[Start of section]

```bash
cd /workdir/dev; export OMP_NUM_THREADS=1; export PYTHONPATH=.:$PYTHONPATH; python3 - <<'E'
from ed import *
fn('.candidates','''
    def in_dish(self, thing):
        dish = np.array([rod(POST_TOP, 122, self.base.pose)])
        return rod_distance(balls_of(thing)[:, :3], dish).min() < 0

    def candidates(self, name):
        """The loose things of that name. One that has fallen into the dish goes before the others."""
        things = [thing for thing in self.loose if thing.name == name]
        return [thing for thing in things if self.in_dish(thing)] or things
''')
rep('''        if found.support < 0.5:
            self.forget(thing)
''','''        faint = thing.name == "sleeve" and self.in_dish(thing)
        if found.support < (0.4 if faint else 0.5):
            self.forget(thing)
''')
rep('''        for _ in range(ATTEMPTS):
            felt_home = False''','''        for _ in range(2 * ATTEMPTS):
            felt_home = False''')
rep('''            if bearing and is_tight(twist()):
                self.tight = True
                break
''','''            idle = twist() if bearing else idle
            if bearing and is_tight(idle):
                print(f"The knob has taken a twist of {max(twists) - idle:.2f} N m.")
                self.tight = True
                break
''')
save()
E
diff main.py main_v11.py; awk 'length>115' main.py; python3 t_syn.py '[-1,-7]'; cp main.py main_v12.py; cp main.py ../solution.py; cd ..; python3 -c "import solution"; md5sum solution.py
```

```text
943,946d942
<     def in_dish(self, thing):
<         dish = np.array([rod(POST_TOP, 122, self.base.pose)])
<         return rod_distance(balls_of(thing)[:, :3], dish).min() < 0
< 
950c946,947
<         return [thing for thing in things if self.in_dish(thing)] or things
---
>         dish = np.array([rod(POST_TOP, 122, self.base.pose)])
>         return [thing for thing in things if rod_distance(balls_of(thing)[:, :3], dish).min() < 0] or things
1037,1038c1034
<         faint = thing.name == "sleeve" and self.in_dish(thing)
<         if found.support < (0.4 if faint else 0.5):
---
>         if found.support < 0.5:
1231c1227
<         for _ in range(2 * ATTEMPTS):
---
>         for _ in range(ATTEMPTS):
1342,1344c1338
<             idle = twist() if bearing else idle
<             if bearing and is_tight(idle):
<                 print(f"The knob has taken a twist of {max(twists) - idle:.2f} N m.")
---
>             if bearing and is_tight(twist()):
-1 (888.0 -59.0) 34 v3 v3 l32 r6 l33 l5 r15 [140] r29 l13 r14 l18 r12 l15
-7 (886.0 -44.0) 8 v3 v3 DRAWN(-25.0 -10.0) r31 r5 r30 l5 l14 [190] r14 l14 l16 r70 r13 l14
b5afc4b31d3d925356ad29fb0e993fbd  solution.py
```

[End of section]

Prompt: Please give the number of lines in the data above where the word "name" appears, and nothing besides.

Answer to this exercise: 5